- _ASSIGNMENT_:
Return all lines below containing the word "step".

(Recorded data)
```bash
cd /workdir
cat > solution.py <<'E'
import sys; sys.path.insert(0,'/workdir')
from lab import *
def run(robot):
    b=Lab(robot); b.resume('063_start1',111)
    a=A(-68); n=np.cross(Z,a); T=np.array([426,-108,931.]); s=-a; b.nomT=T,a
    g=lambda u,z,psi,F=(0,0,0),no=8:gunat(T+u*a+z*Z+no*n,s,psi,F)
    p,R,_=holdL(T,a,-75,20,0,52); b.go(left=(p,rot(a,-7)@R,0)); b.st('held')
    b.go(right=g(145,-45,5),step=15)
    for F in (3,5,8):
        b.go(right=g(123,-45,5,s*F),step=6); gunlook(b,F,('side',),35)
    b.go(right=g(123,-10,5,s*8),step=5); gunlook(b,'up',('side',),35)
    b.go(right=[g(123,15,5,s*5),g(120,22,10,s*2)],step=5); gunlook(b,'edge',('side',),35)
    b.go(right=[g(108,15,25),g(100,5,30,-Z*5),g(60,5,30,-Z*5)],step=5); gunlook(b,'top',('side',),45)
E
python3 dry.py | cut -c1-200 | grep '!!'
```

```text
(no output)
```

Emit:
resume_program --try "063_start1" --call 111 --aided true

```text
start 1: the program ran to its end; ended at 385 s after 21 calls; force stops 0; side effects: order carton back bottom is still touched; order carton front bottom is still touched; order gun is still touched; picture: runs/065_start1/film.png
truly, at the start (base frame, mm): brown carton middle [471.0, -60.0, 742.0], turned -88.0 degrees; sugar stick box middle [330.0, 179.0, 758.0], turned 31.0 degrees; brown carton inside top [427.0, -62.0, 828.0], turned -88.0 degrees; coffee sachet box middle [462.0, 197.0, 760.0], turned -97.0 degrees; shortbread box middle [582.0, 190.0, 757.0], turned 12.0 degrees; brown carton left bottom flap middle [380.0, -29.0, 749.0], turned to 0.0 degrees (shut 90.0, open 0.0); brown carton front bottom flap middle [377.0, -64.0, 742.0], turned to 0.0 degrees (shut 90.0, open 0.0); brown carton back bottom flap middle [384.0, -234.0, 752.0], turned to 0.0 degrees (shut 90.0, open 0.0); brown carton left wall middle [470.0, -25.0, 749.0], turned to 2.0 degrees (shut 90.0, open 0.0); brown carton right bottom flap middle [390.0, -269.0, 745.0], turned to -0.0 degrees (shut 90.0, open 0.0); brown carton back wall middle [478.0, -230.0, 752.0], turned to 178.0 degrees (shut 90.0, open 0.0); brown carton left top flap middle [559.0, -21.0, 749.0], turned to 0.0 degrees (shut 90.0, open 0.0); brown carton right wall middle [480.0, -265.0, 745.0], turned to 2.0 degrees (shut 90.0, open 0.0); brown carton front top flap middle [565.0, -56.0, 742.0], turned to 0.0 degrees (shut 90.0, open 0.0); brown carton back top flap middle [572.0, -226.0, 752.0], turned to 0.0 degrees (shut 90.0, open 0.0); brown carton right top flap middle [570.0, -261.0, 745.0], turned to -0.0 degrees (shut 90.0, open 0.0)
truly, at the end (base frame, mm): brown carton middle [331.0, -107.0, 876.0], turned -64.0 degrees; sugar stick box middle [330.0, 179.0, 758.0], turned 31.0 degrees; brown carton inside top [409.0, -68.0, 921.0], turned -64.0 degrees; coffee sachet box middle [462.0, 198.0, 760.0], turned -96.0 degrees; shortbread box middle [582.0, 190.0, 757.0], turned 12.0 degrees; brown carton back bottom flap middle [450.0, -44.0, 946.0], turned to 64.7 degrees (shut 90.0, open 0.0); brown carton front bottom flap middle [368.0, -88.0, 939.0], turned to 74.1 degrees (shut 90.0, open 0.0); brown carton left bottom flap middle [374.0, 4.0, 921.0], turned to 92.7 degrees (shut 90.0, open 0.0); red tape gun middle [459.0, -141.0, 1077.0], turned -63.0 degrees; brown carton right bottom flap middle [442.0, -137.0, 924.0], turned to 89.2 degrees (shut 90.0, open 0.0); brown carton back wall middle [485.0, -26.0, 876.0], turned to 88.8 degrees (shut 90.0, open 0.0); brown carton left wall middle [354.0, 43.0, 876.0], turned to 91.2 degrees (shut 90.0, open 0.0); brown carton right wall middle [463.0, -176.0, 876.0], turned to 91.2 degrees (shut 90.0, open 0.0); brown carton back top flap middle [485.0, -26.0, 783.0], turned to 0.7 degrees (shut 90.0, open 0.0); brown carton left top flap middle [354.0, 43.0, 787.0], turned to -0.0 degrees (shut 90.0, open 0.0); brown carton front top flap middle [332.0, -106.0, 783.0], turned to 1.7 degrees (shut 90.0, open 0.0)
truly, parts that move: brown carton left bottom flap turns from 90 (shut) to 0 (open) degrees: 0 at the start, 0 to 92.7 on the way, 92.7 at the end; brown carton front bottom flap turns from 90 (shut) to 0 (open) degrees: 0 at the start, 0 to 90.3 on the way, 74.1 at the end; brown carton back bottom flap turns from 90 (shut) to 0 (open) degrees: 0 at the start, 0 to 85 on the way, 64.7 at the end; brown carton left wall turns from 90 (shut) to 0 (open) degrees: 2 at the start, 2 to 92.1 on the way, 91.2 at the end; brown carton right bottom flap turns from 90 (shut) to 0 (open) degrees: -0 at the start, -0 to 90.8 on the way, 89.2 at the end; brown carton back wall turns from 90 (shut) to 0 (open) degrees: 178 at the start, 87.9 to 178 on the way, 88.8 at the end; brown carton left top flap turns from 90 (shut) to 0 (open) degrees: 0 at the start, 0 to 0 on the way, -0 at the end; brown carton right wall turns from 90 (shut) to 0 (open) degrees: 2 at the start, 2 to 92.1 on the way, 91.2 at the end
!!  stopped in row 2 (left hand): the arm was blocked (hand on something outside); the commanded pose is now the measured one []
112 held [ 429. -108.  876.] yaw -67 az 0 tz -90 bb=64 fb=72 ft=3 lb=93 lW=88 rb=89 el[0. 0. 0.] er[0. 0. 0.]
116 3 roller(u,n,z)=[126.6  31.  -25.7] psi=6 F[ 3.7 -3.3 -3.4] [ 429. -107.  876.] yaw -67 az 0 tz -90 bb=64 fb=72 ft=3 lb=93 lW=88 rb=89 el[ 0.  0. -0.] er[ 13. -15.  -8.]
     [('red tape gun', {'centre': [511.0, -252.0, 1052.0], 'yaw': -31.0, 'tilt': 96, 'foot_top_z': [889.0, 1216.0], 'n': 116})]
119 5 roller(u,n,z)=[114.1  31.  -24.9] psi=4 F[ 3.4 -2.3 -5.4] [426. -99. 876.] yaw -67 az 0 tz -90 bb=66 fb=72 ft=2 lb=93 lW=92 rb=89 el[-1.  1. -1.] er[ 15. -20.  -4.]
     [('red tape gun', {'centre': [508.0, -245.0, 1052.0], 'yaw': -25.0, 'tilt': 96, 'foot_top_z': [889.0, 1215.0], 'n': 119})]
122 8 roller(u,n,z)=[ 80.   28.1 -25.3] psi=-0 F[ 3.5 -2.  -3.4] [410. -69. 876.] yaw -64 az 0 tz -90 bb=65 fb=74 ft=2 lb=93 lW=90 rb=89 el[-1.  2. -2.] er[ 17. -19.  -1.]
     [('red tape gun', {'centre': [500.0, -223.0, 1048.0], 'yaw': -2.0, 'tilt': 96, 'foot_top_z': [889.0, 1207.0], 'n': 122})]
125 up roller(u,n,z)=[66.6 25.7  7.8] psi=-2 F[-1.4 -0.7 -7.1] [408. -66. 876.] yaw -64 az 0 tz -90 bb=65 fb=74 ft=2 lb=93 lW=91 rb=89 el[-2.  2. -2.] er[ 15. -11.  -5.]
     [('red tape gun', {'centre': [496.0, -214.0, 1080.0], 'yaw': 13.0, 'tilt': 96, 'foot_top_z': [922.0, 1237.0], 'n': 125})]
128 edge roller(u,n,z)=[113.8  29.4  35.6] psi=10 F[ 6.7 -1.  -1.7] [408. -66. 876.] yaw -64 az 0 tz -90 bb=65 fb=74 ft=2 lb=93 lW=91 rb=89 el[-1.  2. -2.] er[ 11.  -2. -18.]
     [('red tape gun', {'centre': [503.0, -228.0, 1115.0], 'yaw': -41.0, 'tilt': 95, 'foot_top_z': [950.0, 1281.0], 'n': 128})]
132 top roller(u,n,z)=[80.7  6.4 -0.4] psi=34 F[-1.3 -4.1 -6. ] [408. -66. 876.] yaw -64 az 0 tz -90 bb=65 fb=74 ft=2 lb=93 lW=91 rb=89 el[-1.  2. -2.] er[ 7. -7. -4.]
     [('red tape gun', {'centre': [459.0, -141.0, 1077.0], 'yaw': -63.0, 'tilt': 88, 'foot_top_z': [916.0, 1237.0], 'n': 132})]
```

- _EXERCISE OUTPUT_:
    b.go(right=g(145,-45,5),step=15)
        b.go(right=g(123,-45,5,s*F),step=6); gunlook(b,F,('side',),35)
    b.go(right=g(123,-10,5,s*8),step=5); gunlook(b,'up',('side',),35)
    b.go(right=[g(123,15,5,s*5),g(120,22,10,s*2)],step=5); gunlook(b,'edge',('side',),35)
    b.go(right=[g(108,15,25),g(100,5,30,-Z*5),g(60,5,30,-Z*5)],step=5); gunlook(b,'top',('side',),45)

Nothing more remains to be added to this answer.